I'm a maintainer of the compiler driver for a major commercial real-time embedded operating system and I can assert with some authority that this is an excellent basic introduction to how the C and C++ toolchain works in most environments today. It is clear, well presented, and mostly correct, although biased entirely towards Linux and other ELF-based platforms -- Mach-O and PE/COFF work essentially the same way but details differ and it's still essentially informative.

My biggest quibbles would be (and these are really quibbles) these.

- The name of the C++ standard library is not "the STL". The STL was a library that was partially included in the C++ standard library back in 1997. The part of the STL that was included makes up parts of the container, iterators, and algorithms sections of the C++ standard library. At this point (C++23) that's maybe 5 or 6 per cent of the entire library. The name of the C++ standard library is "The C++ Standard Library".

- In C++, ::operator new() is a part of the C++ language runtime. It's not just a template in the header <new>, although that header has to contain the (overloaded) function's declarations so they can be replaced.

- The article should distinguish between the loader (generally a part of the operating system kernel) and the dynamic loader (part of userspace), since it's common to build static binaries that do not use the dynamic loader at all. Also, the loader uses the PT_INTERP segment to find the dynamic loader, not the .interp section even though they point to the same offset because the entire section table can be stripped.

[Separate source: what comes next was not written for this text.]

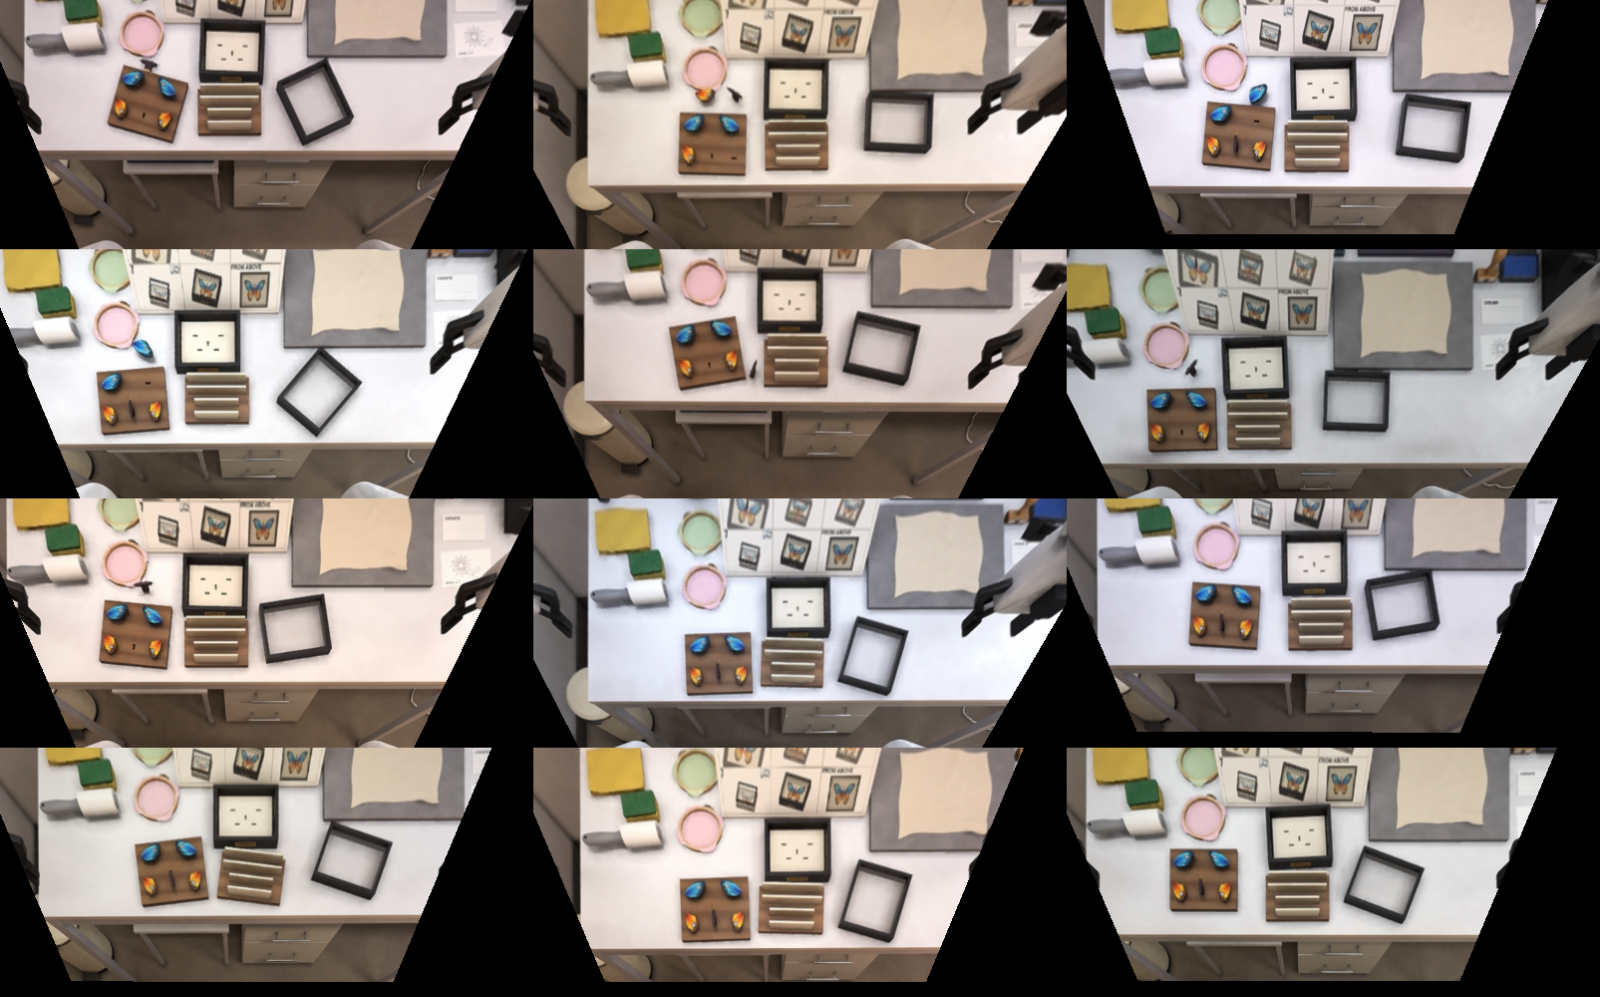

All in all an excellent introduction to what's going on under the hood when you build software using a compiled-to-machine-instructions language on a modern operating system.

You can just say `make hello` — no Makefile required! And then run with `./hello` instead of invoking the more obscure a.out

Obviously that doesn’t scale, but for a beginner it’s simple.

  $ ls
  $ cat >a.c <<EOF
  int main(){return 42;}
  EOF
  $ make a
  cc     a.c   -o a
  $ ./a; echo $?
  42
  $

    $ echo 'int main(){return 42;}' > a.c; make a && ./a; echo $?

I found the section on forward declarations at least partially off. I have never needed to use forward declarations for single recursion like the fibonacci example he gave. Mutual recursion does of course require forward declarations.

Great article but K&R shouldn't be blamed for lacking this material:

> Print the words

hello, world

> This is a big hurdle; to leap over it you have to be able to create the program text somewhere,compile it successfully, load it, run it, and find out where your output went. With these mechanical details mastered, everything else is comparatively easy.